Lifting Factor Graphs with Some Unknown Factors
Malte Luttermann, Ralf Möller, Marcel Gehrke
TL;DR
This work tackles probabilistic inference in factor graphs that include unknown factor potentials. It introduces the LIFAGU algorithm, a generalisation of the Colour Passing approach, which detects symmetric subgraphs that may include unknown factors and transfers potentials from known factors to these unknowns to obtain a well-defined semantics. The method relies on analyzing symmetric neighbourhoods and uses a threshold to control potential transfer, yielding a lifted representation comprised solely of known factors when the symmetry conditions hold. Empirical results show near-zero divergence between query distributions on fully known graphs and lifg-imputed graphs, while lifted inference with LVE outperforms standard VE in speed, demonstrating practical exactness and efficiency gains. Overall, LIFAGU provides a principled framework for extending lifted representations to partially known models, enabling scalable probabilistic reasoning under symmetry assumptions.
Abstract
Lifting exploits symmetries in probabilistic graphical models by using a representative for indistinguishable objects, allowing to carry out query answering more efficiently while maintaining exact answers.
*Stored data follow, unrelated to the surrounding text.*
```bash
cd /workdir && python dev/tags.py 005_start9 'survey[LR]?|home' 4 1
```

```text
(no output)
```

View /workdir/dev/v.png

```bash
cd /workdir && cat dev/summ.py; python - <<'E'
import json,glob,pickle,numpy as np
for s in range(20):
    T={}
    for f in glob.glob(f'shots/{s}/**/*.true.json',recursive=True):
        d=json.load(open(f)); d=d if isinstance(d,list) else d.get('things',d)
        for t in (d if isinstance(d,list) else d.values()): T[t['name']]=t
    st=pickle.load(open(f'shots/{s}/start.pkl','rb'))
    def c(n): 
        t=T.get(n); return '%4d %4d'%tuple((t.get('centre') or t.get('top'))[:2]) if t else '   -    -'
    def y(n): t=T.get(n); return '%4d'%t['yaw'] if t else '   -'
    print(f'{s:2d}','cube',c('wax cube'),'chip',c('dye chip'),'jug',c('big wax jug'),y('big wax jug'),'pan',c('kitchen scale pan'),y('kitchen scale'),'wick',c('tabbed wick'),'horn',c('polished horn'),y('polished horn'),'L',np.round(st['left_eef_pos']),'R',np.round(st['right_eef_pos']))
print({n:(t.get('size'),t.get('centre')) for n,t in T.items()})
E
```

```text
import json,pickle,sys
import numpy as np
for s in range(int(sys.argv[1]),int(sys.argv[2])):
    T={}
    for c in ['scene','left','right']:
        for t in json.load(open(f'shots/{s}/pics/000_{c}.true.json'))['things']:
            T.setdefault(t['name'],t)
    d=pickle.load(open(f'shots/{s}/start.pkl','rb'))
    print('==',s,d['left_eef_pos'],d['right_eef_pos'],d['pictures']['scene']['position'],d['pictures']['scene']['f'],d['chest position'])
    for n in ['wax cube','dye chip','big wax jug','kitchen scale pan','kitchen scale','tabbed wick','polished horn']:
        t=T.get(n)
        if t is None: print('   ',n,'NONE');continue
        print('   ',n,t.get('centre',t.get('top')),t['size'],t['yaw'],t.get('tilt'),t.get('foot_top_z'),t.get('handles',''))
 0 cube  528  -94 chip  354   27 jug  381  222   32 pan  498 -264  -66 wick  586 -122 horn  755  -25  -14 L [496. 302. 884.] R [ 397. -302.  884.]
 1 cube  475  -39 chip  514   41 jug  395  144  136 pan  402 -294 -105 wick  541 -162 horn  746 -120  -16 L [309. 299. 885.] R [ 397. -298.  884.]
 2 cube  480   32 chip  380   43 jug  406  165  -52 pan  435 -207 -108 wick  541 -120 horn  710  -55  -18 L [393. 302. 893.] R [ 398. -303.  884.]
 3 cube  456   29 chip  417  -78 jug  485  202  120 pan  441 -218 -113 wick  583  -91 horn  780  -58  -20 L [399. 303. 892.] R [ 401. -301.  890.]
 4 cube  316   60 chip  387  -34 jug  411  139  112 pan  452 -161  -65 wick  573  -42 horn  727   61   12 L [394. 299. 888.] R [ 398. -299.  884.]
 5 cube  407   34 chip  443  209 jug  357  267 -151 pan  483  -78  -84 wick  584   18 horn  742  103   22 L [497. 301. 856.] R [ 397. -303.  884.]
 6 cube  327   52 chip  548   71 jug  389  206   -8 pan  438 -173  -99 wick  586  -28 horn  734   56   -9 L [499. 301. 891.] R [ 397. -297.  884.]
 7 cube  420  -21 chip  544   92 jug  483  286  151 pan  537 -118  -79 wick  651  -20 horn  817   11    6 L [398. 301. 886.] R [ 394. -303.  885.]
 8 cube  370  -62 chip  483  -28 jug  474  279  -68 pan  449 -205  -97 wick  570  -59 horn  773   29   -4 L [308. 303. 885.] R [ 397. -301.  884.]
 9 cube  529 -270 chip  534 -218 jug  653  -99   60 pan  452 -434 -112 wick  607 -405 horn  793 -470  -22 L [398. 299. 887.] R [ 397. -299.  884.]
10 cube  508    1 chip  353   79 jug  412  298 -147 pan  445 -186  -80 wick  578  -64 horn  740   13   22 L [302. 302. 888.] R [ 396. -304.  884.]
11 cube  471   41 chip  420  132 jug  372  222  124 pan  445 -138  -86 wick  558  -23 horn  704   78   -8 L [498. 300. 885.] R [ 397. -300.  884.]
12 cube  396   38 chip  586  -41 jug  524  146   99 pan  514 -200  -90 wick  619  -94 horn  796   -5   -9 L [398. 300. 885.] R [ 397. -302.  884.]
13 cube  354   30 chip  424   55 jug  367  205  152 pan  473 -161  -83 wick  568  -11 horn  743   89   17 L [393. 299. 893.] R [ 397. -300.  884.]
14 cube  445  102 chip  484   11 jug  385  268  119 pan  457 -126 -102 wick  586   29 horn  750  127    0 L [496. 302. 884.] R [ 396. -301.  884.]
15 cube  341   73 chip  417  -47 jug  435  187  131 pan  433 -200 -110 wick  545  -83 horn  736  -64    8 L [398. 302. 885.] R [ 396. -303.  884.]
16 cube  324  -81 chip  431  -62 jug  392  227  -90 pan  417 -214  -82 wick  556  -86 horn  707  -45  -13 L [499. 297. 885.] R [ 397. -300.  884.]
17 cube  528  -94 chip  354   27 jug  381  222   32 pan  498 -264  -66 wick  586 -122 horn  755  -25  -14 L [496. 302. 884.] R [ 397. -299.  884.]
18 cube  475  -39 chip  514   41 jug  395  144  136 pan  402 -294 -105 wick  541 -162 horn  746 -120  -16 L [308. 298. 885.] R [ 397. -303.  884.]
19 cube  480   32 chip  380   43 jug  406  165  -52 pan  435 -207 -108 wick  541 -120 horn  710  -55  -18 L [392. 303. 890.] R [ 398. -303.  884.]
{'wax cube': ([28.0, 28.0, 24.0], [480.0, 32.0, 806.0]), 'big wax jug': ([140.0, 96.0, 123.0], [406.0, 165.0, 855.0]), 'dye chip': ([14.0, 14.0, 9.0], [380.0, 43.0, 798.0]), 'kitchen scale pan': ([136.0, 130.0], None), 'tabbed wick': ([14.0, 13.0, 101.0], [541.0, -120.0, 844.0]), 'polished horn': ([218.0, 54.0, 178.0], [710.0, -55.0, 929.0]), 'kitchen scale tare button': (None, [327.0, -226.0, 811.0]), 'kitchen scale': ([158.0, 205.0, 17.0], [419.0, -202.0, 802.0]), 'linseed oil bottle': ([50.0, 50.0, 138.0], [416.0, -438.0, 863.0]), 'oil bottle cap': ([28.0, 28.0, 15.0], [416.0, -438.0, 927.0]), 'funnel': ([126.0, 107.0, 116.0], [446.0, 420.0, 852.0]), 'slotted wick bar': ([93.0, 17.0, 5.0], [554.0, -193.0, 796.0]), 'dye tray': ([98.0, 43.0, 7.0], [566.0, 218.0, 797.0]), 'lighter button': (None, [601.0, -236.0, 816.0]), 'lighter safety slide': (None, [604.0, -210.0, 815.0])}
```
In this paper, we investigate how lifting enables us to perform probabilistic inference for factor graphs containing factors whose potentials are unknown. We introduce the Lifting Factor Graphs with Some Unknown Factors (LIFAGU) algorithm to identify symmetric subgraphs in a factor graph containing unknown factors, thereby enabling the transfer of known potentials to unknown potentials to ensure a well-defined semantics and allow for (lifted) probabilistic inference.